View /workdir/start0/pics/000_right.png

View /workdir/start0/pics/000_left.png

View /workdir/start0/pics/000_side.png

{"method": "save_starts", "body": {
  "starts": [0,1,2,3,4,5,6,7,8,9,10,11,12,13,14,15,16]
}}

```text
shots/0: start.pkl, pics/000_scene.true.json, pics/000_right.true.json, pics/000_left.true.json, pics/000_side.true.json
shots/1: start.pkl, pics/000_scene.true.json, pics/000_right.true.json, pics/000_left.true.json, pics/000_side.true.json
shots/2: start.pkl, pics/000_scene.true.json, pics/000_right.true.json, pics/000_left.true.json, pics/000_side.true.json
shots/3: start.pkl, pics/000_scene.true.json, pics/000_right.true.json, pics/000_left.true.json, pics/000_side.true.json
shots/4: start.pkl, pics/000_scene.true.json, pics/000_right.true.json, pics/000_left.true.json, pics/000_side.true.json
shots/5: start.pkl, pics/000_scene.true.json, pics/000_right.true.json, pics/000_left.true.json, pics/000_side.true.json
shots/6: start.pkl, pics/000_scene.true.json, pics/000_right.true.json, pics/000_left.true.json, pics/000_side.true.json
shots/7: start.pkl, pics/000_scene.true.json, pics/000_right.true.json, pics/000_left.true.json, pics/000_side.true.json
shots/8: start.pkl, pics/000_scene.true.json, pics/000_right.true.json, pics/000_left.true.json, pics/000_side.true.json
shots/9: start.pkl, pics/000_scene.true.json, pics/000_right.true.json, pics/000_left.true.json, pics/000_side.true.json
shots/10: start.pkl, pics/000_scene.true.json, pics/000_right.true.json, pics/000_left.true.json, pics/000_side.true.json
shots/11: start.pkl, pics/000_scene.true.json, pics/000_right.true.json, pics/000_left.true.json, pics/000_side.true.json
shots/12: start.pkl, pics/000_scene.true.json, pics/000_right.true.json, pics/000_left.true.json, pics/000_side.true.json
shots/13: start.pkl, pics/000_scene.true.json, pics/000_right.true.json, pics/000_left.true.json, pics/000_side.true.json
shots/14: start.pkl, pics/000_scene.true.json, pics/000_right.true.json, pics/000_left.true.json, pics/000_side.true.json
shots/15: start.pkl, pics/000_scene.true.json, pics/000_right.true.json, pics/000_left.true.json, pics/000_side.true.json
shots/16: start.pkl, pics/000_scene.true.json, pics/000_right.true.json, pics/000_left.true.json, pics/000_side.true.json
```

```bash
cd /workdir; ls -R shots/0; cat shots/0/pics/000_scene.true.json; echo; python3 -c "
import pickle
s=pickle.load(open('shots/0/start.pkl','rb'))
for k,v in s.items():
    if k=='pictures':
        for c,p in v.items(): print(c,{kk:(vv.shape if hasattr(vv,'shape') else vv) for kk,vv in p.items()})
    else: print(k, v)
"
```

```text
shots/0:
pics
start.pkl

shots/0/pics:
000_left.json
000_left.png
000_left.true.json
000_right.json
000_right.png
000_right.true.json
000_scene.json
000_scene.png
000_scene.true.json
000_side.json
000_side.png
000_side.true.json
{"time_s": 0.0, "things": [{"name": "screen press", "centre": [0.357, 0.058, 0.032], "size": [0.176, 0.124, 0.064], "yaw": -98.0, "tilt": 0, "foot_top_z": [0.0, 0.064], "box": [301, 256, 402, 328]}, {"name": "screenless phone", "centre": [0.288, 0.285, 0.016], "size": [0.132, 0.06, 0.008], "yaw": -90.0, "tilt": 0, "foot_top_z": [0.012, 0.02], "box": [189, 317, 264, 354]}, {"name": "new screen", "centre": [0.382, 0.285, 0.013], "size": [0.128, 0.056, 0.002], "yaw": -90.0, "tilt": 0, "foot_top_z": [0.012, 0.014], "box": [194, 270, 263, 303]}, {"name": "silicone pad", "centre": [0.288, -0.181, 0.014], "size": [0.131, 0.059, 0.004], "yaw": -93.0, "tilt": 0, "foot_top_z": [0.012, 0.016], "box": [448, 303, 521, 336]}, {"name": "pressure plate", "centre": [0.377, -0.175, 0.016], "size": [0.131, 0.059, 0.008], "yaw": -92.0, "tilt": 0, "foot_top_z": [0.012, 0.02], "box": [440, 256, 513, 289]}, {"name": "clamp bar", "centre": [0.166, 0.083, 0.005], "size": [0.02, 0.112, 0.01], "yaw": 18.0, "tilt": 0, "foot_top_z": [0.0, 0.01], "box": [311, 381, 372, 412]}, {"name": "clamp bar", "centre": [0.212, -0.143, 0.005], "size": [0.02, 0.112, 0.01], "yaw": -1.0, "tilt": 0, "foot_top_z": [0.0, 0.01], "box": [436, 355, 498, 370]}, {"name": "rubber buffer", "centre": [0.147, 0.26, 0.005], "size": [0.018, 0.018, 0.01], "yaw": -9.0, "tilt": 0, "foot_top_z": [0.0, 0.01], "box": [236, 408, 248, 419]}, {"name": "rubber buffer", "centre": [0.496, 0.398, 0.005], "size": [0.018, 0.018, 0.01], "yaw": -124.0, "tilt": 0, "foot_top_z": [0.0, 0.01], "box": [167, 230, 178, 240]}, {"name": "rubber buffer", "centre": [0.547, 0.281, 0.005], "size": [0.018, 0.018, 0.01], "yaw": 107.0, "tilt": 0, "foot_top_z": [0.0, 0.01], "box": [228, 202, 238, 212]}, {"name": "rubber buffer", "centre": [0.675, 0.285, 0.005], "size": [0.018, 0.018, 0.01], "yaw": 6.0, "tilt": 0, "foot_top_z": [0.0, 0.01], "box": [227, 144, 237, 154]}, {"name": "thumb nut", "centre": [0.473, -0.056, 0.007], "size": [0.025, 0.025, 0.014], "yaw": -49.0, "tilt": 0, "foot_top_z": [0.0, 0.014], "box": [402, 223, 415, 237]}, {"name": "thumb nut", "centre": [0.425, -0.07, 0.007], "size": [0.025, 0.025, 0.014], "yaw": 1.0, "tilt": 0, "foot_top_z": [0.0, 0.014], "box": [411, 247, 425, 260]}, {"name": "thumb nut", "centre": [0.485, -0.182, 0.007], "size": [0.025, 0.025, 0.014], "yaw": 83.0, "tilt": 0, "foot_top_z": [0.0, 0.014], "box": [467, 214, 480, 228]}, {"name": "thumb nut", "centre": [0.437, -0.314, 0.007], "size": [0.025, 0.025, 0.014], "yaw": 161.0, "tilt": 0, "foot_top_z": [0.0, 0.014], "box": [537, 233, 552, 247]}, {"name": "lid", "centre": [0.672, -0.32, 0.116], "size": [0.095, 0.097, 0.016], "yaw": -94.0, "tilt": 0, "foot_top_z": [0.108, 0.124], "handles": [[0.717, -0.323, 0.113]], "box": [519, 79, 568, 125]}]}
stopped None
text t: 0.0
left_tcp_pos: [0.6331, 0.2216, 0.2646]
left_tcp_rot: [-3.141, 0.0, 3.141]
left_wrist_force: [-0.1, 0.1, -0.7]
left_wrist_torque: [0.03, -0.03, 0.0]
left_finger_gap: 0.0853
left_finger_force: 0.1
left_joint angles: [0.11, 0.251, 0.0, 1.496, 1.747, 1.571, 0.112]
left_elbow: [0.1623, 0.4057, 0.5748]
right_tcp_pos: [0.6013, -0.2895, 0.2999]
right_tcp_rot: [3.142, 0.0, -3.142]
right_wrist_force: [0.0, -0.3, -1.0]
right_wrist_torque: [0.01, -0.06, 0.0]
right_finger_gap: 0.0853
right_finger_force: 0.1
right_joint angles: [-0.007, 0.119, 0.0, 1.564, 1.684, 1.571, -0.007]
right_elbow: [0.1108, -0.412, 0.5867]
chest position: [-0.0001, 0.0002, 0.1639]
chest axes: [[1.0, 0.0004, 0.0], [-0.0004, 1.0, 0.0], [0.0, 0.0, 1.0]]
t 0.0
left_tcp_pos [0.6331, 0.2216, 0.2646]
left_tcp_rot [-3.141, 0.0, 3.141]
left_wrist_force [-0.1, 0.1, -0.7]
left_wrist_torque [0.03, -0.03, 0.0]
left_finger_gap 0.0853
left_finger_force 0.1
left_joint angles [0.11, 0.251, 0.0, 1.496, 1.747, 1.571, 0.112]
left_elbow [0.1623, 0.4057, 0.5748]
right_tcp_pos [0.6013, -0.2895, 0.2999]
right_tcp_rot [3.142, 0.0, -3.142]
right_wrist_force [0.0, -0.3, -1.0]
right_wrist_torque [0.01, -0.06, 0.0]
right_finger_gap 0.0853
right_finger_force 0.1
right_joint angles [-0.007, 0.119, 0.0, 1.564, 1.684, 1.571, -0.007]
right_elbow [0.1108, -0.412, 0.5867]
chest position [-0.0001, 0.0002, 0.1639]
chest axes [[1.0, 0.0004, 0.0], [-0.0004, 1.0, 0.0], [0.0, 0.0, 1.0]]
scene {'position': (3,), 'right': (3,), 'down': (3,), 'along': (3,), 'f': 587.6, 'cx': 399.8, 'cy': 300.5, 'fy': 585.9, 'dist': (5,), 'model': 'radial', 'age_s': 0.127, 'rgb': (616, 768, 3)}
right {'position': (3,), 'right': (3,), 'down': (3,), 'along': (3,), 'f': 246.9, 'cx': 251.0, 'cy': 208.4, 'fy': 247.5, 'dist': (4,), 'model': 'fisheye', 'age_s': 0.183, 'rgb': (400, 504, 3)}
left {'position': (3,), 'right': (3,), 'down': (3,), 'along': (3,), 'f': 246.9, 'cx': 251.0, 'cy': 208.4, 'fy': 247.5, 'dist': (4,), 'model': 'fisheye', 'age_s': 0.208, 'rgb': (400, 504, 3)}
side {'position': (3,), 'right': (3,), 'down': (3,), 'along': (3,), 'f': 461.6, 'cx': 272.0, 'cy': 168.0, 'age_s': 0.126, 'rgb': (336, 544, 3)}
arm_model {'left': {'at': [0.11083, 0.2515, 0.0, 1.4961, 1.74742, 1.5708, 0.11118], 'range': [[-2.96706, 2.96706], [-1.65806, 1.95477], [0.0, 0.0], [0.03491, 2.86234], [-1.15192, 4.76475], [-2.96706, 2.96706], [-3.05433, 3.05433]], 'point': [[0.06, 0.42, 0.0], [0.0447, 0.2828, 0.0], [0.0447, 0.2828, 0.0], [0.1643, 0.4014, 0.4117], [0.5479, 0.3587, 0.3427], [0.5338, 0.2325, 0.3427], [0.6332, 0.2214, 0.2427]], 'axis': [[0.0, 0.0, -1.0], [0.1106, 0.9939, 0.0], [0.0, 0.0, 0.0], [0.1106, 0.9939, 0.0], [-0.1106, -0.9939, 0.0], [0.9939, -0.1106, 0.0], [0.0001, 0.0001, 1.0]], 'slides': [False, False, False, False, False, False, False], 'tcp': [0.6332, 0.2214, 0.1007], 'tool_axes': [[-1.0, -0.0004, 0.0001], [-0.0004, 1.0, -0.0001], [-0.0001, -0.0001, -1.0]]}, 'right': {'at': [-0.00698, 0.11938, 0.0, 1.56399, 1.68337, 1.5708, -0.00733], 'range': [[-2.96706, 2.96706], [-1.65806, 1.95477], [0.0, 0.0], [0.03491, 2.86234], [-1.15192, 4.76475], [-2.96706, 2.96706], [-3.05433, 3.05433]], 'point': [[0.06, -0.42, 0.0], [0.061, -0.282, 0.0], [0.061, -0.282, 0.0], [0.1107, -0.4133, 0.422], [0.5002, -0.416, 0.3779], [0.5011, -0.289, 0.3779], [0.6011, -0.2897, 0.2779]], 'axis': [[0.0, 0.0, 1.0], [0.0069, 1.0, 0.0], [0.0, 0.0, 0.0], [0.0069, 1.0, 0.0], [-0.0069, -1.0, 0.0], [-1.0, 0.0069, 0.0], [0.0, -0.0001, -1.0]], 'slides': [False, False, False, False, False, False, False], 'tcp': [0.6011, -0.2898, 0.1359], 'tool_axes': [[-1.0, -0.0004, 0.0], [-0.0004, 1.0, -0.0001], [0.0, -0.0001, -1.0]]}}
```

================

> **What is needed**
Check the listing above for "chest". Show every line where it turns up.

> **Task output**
chest position: [-0.0001, 0.0002, 0.1639]
chest axes: [[1.0, 0.0004, 0.0], [-0.0004, 1.0, 0.0], [0.0, 0.0, 1.0]]
chest position [-0.0001, 0.0002, 0.1639]
chest axes [[1.0, 0.0004, 0.0], [-0.0004, 1.0, 0.0], [0.0, 0.0, 1.0]]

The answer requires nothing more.